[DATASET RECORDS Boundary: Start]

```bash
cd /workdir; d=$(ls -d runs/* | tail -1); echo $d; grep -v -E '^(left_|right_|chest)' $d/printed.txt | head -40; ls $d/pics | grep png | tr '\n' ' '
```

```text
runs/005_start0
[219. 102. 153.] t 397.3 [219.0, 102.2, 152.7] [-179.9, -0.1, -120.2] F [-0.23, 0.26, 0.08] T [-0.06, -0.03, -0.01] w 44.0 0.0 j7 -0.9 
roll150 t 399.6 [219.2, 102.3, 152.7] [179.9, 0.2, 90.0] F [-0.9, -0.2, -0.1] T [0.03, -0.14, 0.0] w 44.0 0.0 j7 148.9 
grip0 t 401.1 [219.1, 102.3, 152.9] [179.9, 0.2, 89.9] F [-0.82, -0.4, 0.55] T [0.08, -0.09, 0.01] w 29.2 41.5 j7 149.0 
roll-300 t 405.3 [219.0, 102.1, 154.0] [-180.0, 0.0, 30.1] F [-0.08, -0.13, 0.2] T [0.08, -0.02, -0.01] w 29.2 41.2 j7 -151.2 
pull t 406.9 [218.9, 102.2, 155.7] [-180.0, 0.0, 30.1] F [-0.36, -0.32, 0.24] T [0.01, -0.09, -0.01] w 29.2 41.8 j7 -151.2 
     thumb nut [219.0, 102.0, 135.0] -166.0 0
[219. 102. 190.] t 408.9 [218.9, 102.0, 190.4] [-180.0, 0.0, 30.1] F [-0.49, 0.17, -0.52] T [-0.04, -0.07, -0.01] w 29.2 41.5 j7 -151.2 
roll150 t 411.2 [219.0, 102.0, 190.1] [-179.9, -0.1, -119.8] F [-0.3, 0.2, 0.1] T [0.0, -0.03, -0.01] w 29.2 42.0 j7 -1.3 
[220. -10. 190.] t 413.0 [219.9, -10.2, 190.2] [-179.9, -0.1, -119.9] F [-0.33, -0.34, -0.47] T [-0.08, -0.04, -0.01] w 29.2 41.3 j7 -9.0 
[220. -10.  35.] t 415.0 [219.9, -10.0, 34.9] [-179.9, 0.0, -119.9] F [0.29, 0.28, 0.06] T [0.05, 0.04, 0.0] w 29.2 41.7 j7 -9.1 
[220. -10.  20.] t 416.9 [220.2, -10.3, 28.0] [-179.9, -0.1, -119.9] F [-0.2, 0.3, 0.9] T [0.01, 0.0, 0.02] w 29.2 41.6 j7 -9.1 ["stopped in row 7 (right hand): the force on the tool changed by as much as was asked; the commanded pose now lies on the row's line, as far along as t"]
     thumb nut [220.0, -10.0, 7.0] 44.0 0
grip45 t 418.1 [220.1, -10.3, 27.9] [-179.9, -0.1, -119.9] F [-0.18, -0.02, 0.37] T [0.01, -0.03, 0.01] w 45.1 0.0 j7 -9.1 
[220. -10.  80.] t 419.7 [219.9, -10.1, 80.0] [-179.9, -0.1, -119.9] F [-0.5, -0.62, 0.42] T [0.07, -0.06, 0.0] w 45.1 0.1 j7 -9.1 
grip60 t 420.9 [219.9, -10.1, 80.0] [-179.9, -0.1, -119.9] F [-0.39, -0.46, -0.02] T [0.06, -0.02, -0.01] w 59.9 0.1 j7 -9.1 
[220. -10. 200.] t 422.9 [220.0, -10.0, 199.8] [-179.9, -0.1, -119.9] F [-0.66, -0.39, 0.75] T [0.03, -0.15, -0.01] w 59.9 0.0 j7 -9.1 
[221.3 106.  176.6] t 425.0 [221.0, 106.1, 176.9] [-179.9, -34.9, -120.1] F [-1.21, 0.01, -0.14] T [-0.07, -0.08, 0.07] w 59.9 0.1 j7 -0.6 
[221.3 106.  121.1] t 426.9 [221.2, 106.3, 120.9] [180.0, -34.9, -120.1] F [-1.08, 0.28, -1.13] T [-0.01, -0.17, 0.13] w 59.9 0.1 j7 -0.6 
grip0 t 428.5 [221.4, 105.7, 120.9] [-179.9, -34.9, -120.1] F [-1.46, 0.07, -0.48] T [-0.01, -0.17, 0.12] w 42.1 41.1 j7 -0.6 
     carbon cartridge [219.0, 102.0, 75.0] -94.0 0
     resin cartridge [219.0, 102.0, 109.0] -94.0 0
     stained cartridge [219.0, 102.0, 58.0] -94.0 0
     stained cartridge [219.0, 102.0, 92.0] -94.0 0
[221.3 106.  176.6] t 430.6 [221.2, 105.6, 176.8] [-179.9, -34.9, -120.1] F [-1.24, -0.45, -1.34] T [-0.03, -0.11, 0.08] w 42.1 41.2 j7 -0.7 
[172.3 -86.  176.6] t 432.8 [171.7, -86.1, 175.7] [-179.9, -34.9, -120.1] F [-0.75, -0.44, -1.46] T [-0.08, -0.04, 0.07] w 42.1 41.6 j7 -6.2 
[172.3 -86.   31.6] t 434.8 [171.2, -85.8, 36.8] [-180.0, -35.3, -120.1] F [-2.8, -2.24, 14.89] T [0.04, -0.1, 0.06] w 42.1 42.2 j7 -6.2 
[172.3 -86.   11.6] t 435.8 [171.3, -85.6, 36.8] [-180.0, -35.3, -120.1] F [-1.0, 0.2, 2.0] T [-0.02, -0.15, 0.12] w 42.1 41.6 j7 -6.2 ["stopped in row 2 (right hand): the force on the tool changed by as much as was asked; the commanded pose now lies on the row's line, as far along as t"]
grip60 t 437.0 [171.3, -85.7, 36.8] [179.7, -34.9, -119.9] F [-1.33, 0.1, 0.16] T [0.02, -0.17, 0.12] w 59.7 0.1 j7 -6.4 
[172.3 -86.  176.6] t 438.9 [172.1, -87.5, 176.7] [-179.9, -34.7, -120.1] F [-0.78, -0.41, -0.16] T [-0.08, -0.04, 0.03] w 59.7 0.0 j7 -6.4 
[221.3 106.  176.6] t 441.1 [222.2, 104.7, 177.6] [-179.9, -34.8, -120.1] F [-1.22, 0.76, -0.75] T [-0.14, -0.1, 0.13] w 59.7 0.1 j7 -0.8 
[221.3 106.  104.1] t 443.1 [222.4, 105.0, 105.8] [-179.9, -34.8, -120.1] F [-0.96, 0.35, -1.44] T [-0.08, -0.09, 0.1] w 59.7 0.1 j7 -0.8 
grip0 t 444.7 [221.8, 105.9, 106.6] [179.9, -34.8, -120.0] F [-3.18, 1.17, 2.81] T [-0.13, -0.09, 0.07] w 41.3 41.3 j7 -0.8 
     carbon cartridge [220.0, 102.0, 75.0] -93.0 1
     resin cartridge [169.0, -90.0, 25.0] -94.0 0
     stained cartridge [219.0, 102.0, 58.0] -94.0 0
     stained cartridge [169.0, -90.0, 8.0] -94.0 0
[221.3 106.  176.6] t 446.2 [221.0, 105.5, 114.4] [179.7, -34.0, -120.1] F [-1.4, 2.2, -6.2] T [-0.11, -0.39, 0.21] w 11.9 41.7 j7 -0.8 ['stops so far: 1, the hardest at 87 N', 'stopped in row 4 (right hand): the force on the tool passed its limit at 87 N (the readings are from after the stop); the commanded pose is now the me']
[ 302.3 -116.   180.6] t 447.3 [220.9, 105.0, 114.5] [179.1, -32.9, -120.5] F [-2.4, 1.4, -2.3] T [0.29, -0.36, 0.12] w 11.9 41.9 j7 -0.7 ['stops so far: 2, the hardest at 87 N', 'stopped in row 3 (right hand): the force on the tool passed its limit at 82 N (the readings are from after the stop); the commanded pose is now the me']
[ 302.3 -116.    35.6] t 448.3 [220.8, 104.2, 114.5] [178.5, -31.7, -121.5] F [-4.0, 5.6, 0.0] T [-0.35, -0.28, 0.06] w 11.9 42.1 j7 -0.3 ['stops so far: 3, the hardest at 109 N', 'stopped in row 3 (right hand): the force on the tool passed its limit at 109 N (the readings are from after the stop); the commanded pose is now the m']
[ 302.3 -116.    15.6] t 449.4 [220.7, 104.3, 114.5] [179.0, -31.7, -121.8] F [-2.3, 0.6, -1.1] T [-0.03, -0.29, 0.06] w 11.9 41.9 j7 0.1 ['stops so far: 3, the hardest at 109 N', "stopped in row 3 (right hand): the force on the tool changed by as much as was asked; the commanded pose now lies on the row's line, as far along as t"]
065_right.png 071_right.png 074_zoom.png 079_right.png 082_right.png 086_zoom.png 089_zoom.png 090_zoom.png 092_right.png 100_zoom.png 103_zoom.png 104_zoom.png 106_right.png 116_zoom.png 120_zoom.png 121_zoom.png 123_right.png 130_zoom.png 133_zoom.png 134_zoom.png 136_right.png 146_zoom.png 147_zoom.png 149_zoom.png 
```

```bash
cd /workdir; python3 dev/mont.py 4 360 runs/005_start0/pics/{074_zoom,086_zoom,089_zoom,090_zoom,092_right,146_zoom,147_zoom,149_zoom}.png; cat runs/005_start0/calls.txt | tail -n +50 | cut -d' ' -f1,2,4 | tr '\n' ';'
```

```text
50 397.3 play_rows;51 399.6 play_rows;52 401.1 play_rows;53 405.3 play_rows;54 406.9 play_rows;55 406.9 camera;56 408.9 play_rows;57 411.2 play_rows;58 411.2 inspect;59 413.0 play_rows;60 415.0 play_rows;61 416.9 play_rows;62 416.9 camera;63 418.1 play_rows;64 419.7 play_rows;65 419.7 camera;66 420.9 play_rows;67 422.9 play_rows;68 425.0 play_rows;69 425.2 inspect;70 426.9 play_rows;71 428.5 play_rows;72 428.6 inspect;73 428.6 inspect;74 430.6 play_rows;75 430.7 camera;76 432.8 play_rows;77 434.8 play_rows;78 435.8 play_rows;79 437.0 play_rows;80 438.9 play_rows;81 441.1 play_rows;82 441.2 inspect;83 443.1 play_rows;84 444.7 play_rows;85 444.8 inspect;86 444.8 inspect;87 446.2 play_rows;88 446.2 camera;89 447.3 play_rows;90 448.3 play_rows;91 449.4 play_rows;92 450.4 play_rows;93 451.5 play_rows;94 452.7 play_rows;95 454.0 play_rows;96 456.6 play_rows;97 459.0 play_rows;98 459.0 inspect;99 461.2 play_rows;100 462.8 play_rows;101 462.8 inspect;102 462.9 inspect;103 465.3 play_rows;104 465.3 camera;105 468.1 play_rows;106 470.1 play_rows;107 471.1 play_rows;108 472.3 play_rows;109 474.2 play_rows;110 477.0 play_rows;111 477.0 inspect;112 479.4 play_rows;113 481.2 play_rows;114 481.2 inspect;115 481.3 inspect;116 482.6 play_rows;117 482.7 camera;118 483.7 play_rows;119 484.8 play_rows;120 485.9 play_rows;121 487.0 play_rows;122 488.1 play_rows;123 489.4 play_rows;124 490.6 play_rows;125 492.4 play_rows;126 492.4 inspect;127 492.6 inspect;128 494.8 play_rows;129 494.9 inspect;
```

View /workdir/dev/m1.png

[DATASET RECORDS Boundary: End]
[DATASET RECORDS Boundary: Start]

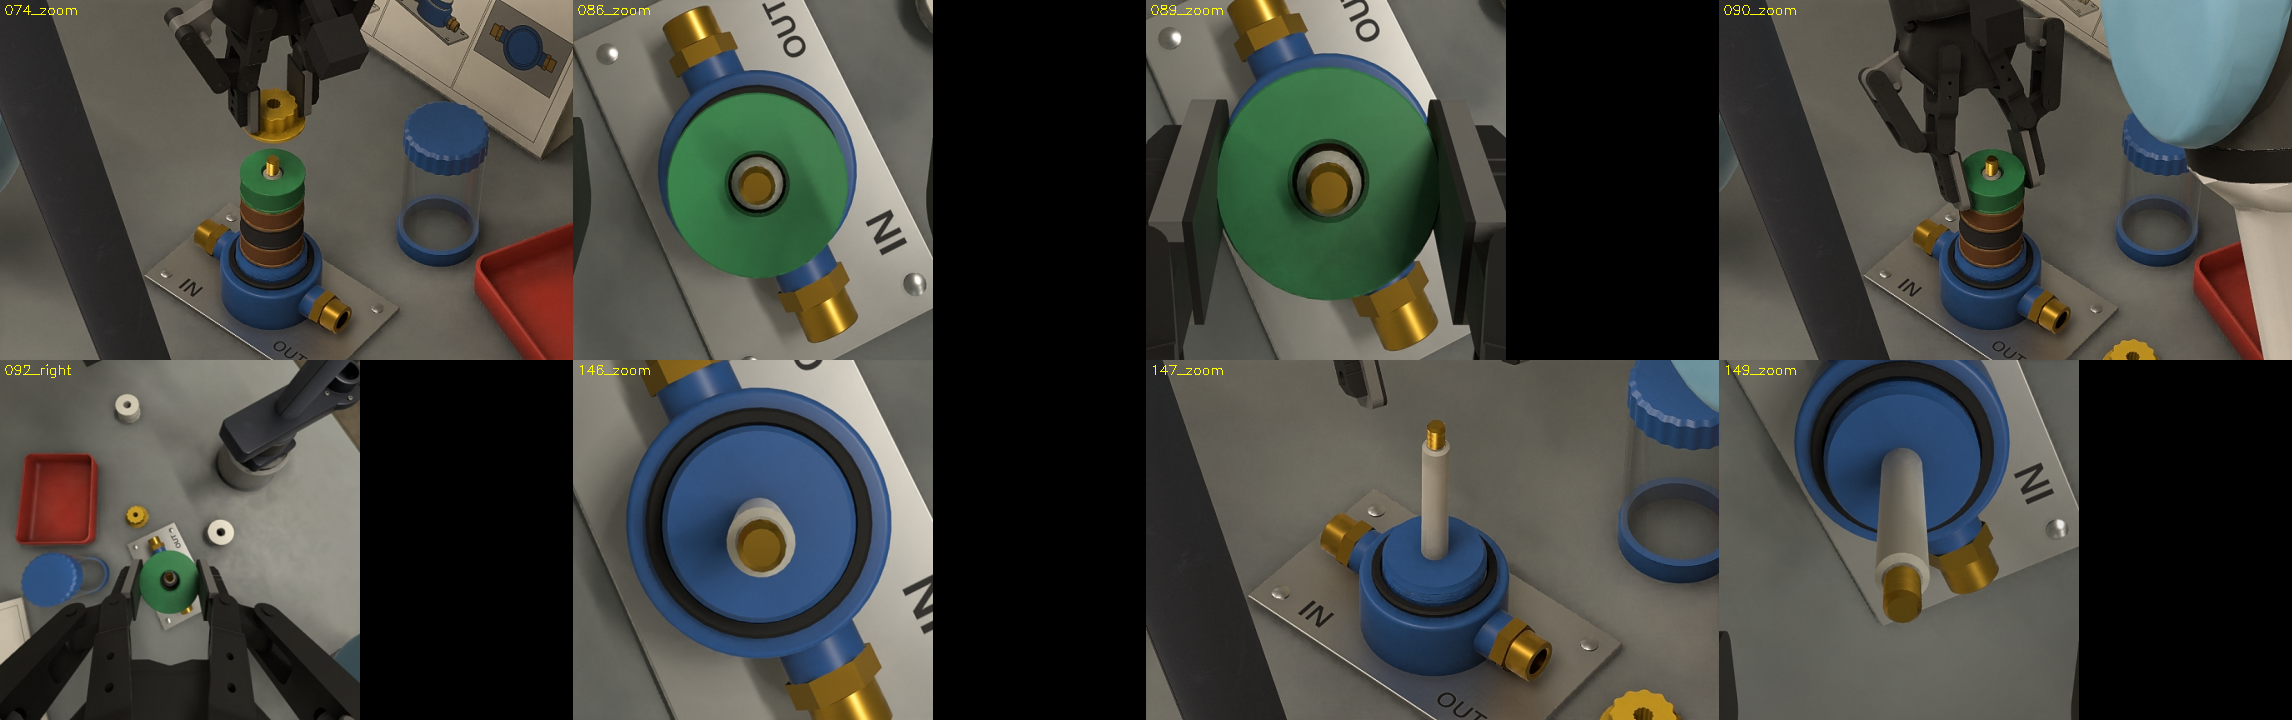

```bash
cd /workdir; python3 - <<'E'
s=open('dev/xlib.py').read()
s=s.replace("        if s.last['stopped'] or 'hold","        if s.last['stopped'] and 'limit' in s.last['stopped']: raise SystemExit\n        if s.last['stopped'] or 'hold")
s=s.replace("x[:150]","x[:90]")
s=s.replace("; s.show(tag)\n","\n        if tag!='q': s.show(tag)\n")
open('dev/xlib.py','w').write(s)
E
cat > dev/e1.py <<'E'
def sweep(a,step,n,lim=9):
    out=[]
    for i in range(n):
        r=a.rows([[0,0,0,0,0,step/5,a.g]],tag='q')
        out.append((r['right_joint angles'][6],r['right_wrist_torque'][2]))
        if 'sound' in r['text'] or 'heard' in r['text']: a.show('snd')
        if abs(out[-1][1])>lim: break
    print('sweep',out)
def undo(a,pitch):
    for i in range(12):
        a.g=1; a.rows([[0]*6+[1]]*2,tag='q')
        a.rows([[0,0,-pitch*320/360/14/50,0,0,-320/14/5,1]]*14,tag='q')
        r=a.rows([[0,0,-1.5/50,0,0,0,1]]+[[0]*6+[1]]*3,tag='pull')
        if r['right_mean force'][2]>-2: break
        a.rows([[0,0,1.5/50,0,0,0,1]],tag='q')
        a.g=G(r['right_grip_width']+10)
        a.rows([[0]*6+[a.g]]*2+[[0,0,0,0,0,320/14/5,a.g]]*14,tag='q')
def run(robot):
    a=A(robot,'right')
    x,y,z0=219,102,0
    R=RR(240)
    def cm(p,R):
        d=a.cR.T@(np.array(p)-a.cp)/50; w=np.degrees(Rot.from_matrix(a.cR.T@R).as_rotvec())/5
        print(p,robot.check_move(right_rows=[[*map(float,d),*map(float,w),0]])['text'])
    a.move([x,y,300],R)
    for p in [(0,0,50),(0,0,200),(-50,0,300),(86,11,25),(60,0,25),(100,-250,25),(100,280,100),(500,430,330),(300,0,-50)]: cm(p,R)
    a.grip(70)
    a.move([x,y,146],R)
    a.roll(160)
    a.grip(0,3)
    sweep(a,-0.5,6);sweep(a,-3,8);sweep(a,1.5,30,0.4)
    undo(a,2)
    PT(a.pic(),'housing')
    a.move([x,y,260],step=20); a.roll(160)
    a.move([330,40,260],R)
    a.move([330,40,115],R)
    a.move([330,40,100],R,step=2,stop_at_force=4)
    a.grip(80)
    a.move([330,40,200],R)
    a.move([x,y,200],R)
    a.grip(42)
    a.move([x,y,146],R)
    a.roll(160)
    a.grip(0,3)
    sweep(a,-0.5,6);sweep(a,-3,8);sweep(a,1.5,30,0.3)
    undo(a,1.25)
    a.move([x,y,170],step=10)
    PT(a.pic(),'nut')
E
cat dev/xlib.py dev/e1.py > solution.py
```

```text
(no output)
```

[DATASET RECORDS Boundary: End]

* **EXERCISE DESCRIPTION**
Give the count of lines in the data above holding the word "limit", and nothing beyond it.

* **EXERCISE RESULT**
4